Thanks for an informative post!
Is it just me, or does the post quoted by Jim (#657) sound very much like our own beloved Dr. KSS? Seems like most posters use pseudonyms so it’s possible, but I hope it’s not, because another caring, brilliant voice in the biotech world would be a blessing and I (we?) will have found another mentor. I started reading the HotCopper Benitec blog just last night, and it reminds me a bit of Gumshoe in it’s civility and interesting discussions. As many others have said here, I feel bad that I’m a follower and have had nothing to contribute so far except questions, but I feel blessed (not only financially which of course is what I came here for 🙂 to be able to witness the flowering of ” the single most interesting event in the history of medicine [the writer has] ever witnessed”.
Dont feel bad….your questions lead to answers for us all. Thanks
kindergardenmaster … lol …. you are spot on
the post by jim (#657) sounds exactly like KSS because Donman, who’s post on Hotcopper Jim is quoting, is indeed posting a blog by KSS …. [he acknowledges KSS in that thread]
Jim t : thank you for posting this message.
#631, DR. KSS, ELITE PHARM “Drs. less into abuse resistance”. There are controls for prescriptions but not for such as MA and PA drug store owners in Long Island village who were both shot in the head so someone could search for oxycondone or other opiods. Sorry,but you stuck a nerve.
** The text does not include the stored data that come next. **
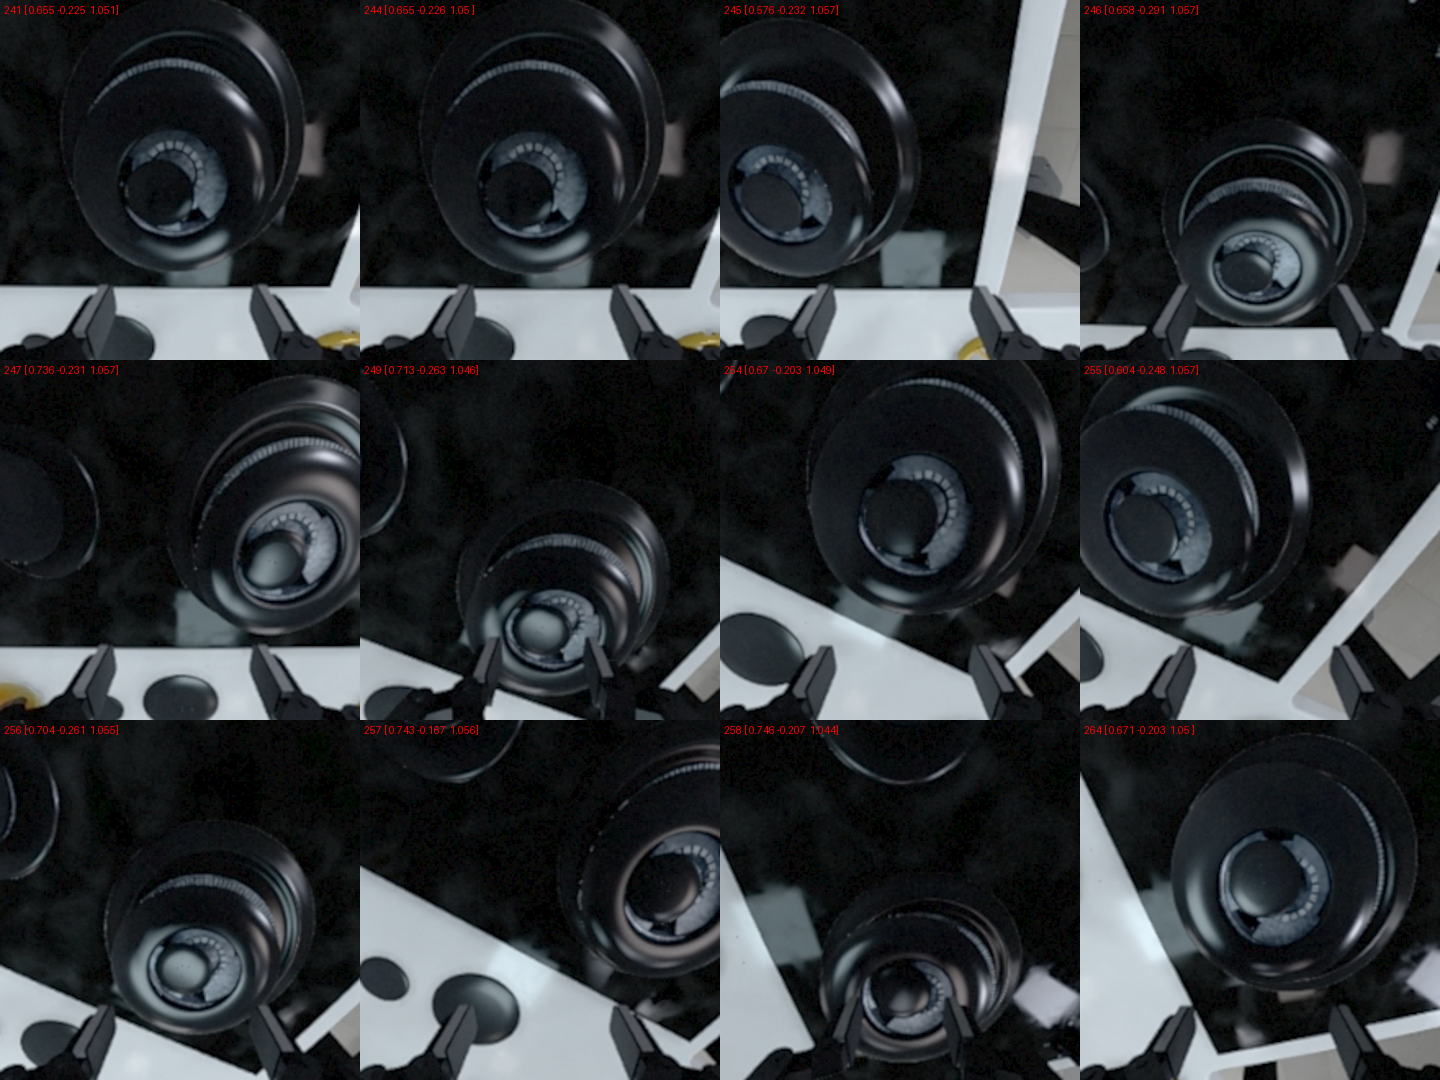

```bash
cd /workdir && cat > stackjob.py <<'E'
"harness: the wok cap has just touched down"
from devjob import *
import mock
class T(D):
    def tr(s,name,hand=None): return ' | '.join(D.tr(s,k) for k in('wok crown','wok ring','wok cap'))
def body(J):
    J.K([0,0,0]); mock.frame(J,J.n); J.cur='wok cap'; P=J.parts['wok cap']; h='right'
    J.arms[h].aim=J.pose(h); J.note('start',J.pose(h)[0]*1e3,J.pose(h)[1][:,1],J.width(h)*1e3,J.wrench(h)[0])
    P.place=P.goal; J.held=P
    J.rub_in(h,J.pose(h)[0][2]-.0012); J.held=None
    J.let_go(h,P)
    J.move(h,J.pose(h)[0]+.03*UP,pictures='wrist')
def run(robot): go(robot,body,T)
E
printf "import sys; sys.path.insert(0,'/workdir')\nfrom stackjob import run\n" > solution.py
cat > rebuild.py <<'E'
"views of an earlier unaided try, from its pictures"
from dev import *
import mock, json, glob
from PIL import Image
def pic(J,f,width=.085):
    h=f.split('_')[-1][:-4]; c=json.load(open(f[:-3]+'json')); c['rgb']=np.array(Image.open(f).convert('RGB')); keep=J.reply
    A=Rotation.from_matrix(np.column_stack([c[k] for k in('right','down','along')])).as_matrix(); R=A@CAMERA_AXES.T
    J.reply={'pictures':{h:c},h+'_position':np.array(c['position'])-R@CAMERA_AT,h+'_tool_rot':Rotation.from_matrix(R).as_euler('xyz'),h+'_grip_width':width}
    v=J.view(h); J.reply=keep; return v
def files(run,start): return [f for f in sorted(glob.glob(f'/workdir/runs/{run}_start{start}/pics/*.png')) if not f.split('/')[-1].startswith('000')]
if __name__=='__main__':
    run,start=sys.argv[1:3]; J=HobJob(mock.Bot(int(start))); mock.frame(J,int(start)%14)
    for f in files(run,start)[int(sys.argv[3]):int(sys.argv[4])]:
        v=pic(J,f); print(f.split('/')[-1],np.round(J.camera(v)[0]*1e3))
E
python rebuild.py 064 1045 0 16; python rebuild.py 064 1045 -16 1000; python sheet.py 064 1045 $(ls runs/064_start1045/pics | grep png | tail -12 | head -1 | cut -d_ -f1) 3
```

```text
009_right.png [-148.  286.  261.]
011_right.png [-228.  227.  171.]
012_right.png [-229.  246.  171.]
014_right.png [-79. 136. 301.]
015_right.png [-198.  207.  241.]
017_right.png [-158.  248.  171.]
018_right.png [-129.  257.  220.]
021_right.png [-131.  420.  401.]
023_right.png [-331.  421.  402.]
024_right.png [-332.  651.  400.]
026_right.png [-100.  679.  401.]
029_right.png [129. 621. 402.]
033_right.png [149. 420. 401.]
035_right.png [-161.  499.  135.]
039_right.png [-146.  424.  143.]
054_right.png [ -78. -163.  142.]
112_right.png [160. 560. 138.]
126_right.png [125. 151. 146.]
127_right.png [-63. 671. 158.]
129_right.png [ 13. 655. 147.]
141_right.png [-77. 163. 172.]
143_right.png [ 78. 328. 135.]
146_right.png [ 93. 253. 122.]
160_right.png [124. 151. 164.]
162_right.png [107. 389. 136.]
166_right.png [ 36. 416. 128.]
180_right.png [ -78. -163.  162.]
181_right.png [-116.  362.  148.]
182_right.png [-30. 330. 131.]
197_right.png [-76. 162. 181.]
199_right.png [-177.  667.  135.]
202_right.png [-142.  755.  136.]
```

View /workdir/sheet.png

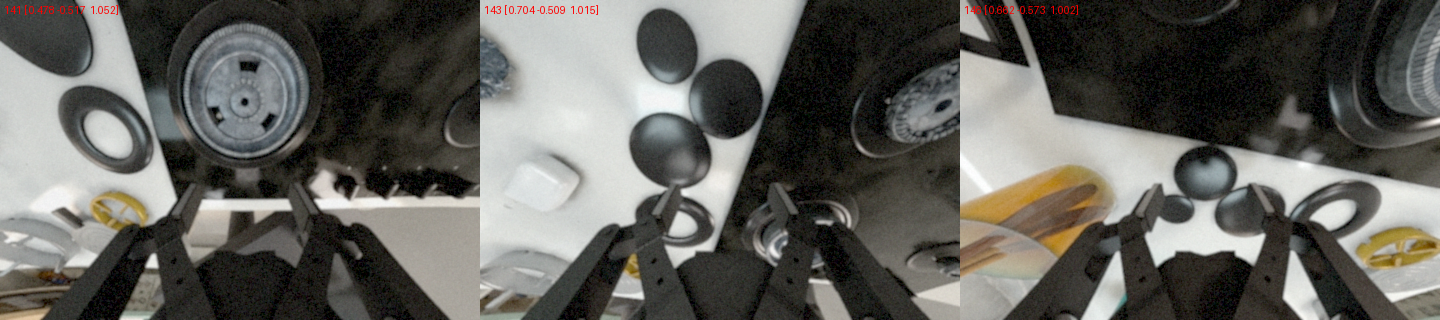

#635 OCLS. The sage, Adam Fuerestien,The Street, has called Microcyn (not exact quote) a product no more complicate than Clorox. He’s saved me alot of money and I sold. PVCT and GALE are a couple of his current take downs.
For those of us that either own or are following ISIS, they are at a new all time high this morning up some about 14% based on “positive interim data for an early stage study of ISIS-SMN Rx, an experimental treatment for spinal muscular atrophy in children. Specifically, children in the trial exhibited an average increase of 3.7 points in muscle function score when treated with 9 mg of the drug, which was coupled to a subsequent increase in SMN protein.”
Albeit – this doesn’t equate to the gains in BNIKF, but great nonetheless.